Welcome to spirituality and mental health. I'm your host Don Mackintosh and today we're going to be talking about forgiveness and shame. Many terrible things can happen, maybe a terrorist bombing, maybe someone that has injured others because they're self medicating and they had drunk driving. And maybe it's the breakup of a relationship and the loss that comes as a result of having that relational breakdown. Or maybe you've lost a job, and you've been fired. Or maybe you tried to qualify yourself in many different ways, but nothing's really panning out and you're upset, you're angry.

Maybe there's anger, there's blame. There's a resentment and bitterness. And if I was to read this statement to you probably could write a book for me. Once upon a time something happened that really upset me. And to this day, I've not let it go. This is how that decision impacted my life.

I bet you could probably finish that story. Maybe you think about these things every day. And they would be called maybe what we would call them our grievance stories. And if you're marinating and these types of things, if you're ruminating or thinking about these things all the time, what you need is the benefit of forgiveness. Now, forgiveness when it was studied across all different religious faiths or five different faiths, it was shown to be the only spiritual trait that was predictive of mental health after personality, personality variables were considered. So perhaps the most important thing you could ever do is forgive some people have said, If you forgive, then you will live.

Now the mental health benefits of forgiveness, lower levels of stress, anxiety, depression, less negative effect and angry thoughts or rumination, leading to better sleep. greater likelihood of experiencing post traumatic growth. In other words getting better after something bad happened to you. They studied incest survivors, and they found that after weekly individual sessions for 14 months, those who survived were able to forgive their abuser. They also showed decreases in anxiety and depression as a result of this in this instruction. They also looked at women who had been emotionally abused by their spouses, and they had an increased ability to forgive.
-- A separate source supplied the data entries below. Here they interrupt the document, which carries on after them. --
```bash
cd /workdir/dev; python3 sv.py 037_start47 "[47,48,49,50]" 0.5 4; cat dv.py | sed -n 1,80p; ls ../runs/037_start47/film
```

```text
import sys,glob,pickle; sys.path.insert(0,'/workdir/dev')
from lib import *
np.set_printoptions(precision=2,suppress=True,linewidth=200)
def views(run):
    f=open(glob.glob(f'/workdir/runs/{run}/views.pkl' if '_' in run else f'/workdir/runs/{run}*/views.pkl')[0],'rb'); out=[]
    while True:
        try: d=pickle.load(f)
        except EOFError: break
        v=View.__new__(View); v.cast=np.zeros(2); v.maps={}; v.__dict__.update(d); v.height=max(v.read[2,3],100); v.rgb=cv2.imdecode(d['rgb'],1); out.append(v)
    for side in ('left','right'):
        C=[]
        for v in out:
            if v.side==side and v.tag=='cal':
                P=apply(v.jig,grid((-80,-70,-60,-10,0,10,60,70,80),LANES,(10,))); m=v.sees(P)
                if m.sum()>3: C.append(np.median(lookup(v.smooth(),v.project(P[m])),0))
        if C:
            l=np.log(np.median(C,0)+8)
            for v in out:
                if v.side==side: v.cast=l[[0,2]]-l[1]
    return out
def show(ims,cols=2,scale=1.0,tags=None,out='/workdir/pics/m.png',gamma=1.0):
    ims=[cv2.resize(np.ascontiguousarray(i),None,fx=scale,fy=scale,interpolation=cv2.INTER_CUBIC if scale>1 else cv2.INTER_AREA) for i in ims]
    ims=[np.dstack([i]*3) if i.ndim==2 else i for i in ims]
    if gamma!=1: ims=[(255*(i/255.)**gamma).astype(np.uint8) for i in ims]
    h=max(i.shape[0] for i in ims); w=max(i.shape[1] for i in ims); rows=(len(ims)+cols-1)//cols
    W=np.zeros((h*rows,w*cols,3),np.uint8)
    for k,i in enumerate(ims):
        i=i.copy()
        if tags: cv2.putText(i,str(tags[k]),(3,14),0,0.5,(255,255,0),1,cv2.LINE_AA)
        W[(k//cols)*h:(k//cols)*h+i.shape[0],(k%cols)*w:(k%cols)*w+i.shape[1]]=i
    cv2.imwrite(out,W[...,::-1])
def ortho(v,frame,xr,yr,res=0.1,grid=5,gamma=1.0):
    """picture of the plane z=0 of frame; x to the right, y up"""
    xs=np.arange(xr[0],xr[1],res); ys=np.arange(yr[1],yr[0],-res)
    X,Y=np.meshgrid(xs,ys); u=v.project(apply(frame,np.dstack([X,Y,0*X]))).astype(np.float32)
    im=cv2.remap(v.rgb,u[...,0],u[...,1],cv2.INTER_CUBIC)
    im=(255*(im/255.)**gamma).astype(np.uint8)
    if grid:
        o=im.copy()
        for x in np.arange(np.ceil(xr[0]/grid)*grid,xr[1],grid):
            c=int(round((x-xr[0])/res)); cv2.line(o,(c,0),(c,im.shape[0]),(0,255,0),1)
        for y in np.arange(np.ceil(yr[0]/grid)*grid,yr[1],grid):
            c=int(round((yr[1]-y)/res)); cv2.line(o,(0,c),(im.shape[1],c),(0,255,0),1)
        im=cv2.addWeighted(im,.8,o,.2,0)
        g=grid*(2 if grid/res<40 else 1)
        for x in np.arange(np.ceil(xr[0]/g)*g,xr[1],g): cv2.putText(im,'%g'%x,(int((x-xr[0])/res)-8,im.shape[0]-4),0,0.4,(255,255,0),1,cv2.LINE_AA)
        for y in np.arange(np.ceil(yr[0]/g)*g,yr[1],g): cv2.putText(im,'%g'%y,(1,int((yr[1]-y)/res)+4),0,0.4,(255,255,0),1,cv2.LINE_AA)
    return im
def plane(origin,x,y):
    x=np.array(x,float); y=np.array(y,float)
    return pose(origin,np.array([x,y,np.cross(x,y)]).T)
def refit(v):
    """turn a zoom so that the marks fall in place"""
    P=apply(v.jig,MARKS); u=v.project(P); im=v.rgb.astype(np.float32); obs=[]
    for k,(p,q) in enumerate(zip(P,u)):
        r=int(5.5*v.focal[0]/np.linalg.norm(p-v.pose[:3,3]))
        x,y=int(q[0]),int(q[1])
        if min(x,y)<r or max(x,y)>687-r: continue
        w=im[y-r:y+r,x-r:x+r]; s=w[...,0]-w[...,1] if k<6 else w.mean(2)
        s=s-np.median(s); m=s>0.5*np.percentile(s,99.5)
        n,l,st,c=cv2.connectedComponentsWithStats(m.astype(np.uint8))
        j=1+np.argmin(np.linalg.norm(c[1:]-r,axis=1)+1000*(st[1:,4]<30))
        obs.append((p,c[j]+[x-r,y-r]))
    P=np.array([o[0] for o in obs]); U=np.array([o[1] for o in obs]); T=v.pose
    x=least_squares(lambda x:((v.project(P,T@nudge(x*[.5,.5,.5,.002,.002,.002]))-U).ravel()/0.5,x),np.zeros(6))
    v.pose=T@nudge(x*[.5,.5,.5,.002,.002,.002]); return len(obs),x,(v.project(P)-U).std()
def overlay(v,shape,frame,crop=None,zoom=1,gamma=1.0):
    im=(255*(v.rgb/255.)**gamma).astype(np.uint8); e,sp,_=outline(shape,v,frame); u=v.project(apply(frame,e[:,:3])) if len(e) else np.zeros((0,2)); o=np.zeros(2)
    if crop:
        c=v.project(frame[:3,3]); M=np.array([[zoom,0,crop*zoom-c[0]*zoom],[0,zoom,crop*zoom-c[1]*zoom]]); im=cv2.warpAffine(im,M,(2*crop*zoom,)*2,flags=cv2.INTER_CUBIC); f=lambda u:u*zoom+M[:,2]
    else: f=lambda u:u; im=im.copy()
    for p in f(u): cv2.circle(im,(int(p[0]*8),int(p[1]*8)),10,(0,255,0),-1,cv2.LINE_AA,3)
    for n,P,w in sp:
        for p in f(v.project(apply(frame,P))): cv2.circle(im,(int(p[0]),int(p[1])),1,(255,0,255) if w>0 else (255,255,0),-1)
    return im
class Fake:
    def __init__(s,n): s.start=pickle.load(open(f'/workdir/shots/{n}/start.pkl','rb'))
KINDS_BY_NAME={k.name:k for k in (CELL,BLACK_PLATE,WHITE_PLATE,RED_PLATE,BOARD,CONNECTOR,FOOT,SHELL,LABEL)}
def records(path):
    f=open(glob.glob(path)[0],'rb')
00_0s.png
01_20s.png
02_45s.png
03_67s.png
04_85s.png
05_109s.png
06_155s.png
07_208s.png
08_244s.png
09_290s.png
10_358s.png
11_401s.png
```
With considerable improvements in depression, trait anxiety and post traumatic stress symptoms, self esteem, environmental mastery and finding meaning and suffering. All these things improved once they learned how to forgive, and these gains were maintained for eight months after the treatment. There are physical benefits as well that we could go through one of the ones I find most fascinating is that the HDL cholesterol and LDL to HDL cholesterol ratio is improved. HDL cholesterol is that high density lipoprotein that does not cause problems and it's actually healthy. And LDL is the lousy density lipoproteins that kind of fall off the truck and create traffic jams in your in your vessels. But what they found was that forgiveness may be associated with reduced risk of cardiovascular events, because it increases HDL and lowers LDL.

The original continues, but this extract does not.